Мы ходим с Катей туда-сюда по коридору, я держу её за руку. Она рассказывает мне, что ей, в общем-то, без особой разницы, где быть — здесь или в интернате. И там, и там всё одно. Здесь даже больше халявы — в школу идти не нужно. Одно плохо — курить нельзя. Ну и ещё на прогулку не когда хочешь, а только всем вместе раз в день и только если твой врач тебя записал в гуляющую группу.
Я начинаю убеждать Катю, что в её интересах больше не драться и выйти отсюда поскорее. На улице весна, погода хорошая, мы можем гулять с ней, я вот к собакам договорилась ехать, а она тут, а там собаки, ждут не дождутся.
— Да, — говорит Катя, — к собакам хочется. И курить.
Катя рассказывает мне, что на территории больницы есть мини-зоопарк. Там собаки, кошка, рыбки, черепахи, попугайчики, какая-то китайская мохнатая курица и две обезьяны в клетках.
— Макака грустная, — говорит мне Катя, — всё время сидит и смотрит вот так.
Ещё бы, если бы я целыми днями сидела в клетке, я бы тоже смотрела вот так.
В шесть часов медсестра объявляет, что «родительский день» окончен, скоро ужин.
Мы прощаемся, как обычно, обнимаемся. Неожиданно Катя целует меня в щёку и говорит мне: «Ты обязательно приходи в субботу и привези мне, пожалуйста, воды в бутылке, только газированной».
Возле поста медсестры стоит тумбочка, на ней куча разнокалиберных бутылок, на каждой наклеен кусочек белого пластыря, а на нём ручкой написан номер. Теперь я понимаю — если ты хочешь пить между кормёжками, ты должен попросить бутылку со своим номером. А если никто тебе бутылку не привёз, то и пить тебе в течение дня нечего.
Я спускаюсь по лестнице, внизу охранник не пускает в лифт женщину на костылях. У женщины нет одной ноги, за неё вступаются другие женщины:
— Да посмотрите, какой лифт-то огромный, она в уголке встанет, разве же помешает вам?
— Не положено, — отвечает охранник, — лифт для развоза еды.
Он заталкивает туда тележку с огромными кастрюлями, в лифте остаётся место ещё для трёх таких же тележек и для десяти одноногих женщин. Охранник нажимает кнопку, двери закрываются.
Пока иду к КПП, вижу родителей, возвращающих подростков в отделения после прогулки по территории. На лавочках в детей помладше судорожно запихивают последние ложки йогуртов, попки домашних пирогов, печенья, хотя на стене и висит табличка «Кормить детей на прогулках запрещено». Какого-то малыша рвёт прямо посреди дорожки. Перекормили.
Очень выделяются семейные девочки, которые здесь явно по суициду или по анорексии. У них стильные стрижки с разноцветными волосами, пирсинги и непривычно ненакрашенные лица. К таким стрижкам и пирсингам полагается макияж, но здесь явно нельзя краситься. Они не смотрят на родителей и не дают им брать себя под руки. В интернете я прочла, что больница гордится этими двумя отделениями — профилактики суицида и лечения расстройств пищевого поведения.

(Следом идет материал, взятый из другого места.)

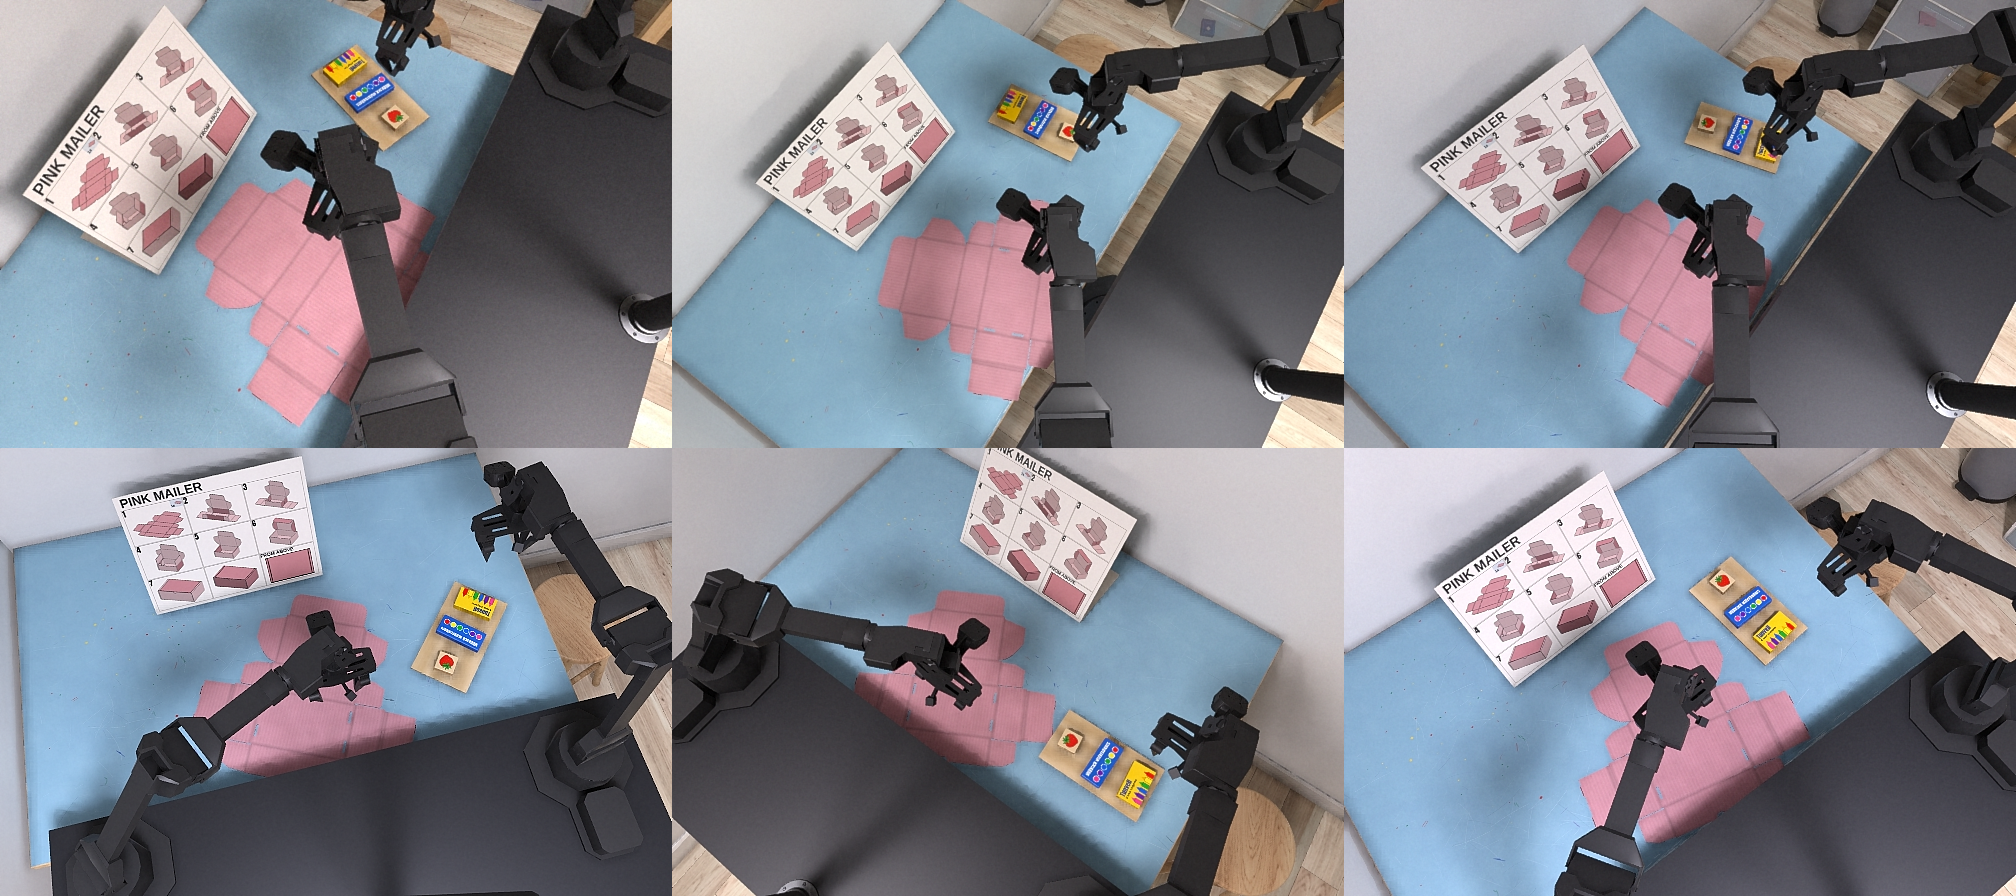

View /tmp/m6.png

На выходе охранник спрашивает меня:
— Ну что, нашли?
— Ага, — отвечаю, — в третьем, большое спасибо и до свиданья.
— До встречи, — отвечает мне охранник, — следующий родительский день — суббота.
Уже по дороге к метро я вспоминаю про конфету, которую засунула мне в карман Катя. Достаю мятный леденец. И знаете, что? Мне абсолютно пофиг, где он успел поваляться. В метро, пытаясь незаметно выковырнуть его из зубов, я замечаю, как на меня презрительно смотрит женщина напротив. Подозреваю, что она уже додумала мне диагноз.